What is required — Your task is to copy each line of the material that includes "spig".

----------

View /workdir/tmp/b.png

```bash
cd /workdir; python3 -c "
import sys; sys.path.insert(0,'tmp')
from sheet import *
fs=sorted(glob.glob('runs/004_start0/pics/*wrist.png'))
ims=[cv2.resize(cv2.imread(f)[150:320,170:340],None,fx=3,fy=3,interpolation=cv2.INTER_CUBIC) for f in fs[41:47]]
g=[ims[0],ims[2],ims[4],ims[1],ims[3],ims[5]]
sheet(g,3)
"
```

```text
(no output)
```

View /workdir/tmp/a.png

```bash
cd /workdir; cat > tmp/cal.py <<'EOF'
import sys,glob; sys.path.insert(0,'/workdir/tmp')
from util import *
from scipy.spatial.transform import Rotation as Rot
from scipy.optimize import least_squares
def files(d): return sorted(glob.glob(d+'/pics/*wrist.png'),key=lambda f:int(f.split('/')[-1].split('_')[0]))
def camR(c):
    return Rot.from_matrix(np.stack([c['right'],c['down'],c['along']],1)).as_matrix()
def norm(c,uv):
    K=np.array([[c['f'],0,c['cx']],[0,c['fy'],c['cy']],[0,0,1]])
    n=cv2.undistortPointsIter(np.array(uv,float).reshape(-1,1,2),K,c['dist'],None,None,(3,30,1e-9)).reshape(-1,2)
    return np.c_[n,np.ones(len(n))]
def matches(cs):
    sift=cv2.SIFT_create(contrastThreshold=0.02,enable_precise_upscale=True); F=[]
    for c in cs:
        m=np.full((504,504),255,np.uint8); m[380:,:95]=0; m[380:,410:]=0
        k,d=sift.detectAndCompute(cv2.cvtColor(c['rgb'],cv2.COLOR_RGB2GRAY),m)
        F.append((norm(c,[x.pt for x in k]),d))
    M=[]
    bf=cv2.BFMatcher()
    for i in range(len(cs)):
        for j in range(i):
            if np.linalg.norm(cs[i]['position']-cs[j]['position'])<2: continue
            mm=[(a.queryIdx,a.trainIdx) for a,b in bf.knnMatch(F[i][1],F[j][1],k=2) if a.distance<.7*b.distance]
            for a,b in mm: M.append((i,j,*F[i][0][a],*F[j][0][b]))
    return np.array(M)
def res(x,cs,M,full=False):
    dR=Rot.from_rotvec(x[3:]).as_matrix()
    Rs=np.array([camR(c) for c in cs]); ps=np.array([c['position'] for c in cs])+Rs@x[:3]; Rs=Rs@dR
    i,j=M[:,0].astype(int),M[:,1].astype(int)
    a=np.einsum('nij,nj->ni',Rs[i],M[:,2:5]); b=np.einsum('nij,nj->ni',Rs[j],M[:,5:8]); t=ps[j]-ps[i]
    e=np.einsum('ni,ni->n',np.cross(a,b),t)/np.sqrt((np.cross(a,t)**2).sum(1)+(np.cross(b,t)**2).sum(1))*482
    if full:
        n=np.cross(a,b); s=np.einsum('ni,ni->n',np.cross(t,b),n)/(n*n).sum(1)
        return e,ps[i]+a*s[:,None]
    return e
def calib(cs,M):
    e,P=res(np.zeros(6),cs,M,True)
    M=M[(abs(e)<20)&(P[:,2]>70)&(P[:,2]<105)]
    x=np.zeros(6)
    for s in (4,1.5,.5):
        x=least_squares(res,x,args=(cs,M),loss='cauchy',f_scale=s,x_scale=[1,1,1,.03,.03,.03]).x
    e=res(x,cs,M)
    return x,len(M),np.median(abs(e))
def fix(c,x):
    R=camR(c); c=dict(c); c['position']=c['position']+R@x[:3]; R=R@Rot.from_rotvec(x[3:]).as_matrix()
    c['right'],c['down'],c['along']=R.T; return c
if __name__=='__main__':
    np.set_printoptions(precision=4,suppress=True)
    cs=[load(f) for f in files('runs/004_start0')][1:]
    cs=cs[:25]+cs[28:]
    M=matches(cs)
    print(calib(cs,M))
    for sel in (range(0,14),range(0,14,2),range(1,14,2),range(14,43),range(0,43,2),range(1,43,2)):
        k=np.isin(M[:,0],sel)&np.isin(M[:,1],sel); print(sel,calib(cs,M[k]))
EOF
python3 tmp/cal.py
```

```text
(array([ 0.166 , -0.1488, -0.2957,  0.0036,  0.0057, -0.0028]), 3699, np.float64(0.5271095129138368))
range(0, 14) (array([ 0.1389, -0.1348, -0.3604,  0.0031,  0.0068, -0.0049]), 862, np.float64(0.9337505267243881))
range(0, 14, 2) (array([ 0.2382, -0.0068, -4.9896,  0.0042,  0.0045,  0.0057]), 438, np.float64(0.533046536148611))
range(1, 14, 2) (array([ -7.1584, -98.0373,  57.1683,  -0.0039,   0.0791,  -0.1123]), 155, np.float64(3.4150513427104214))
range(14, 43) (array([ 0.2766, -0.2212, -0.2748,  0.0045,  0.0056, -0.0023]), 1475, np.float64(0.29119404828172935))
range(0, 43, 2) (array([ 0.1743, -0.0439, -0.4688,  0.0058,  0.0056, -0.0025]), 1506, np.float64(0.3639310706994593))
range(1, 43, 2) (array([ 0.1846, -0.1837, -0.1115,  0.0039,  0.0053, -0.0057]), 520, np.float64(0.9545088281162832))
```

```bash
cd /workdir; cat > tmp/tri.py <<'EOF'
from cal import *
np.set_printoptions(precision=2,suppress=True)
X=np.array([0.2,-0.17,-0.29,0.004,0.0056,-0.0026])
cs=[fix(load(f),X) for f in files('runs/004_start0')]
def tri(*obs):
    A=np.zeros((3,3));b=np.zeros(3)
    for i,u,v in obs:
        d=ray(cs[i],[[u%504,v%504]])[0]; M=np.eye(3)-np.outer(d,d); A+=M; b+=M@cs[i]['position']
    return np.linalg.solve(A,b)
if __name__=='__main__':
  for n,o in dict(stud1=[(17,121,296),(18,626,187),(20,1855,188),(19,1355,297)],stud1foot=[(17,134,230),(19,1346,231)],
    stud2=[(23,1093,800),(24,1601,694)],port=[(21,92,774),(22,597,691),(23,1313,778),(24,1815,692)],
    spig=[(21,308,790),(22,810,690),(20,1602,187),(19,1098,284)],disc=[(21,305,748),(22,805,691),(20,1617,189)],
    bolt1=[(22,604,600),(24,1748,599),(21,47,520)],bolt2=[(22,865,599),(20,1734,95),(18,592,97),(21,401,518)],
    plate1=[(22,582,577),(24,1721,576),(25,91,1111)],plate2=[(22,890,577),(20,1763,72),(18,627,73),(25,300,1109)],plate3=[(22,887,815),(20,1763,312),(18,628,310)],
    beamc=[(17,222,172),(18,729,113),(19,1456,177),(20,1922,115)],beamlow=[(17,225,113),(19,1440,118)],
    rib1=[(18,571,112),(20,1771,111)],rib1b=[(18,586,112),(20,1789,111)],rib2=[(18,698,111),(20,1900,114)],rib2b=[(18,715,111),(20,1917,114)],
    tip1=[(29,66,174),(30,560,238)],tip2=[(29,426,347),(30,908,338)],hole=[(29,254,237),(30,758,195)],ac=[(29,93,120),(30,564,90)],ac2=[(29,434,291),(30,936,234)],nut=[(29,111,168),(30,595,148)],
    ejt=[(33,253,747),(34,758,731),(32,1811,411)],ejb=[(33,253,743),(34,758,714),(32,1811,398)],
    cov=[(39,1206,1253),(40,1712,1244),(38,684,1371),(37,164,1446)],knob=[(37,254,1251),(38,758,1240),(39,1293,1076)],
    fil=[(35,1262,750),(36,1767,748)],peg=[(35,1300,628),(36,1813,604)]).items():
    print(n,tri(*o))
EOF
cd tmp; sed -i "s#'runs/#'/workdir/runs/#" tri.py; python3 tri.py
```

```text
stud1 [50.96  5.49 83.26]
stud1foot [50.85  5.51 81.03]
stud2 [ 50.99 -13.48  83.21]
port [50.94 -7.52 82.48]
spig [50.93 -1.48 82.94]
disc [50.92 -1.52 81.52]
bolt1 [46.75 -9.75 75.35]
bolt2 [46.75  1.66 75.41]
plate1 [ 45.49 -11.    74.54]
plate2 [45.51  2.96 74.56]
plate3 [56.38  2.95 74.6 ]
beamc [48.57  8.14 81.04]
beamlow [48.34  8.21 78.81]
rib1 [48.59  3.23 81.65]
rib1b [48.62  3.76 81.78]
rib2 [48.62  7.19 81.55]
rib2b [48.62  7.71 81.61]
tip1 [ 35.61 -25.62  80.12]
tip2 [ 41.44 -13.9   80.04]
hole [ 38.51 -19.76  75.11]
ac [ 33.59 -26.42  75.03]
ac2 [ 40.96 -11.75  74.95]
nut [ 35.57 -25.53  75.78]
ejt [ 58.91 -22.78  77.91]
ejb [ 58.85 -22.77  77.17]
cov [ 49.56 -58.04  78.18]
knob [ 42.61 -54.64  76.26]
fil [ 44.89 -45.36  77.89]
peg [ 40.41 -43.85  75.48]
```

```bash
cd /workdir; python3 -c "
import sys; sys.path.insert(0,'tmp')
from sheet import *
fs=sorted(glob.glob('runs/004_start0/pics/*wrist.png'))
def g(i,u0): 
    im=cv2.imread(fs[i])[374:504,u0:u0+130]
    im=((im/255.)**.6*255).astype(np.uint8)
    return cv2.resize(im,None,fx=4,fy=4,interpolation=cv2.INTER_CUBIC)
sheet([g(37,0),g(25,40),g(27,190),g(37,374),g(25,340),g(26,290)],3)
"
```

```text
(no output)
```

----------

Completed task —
    spig=[(21,308,790),(22,810,690),(20,1602,187),(19,1098,284)],disc=[(21,305,748),(22,805,691),(20,1617,189)],
spig [50.93 -1.48 82.94]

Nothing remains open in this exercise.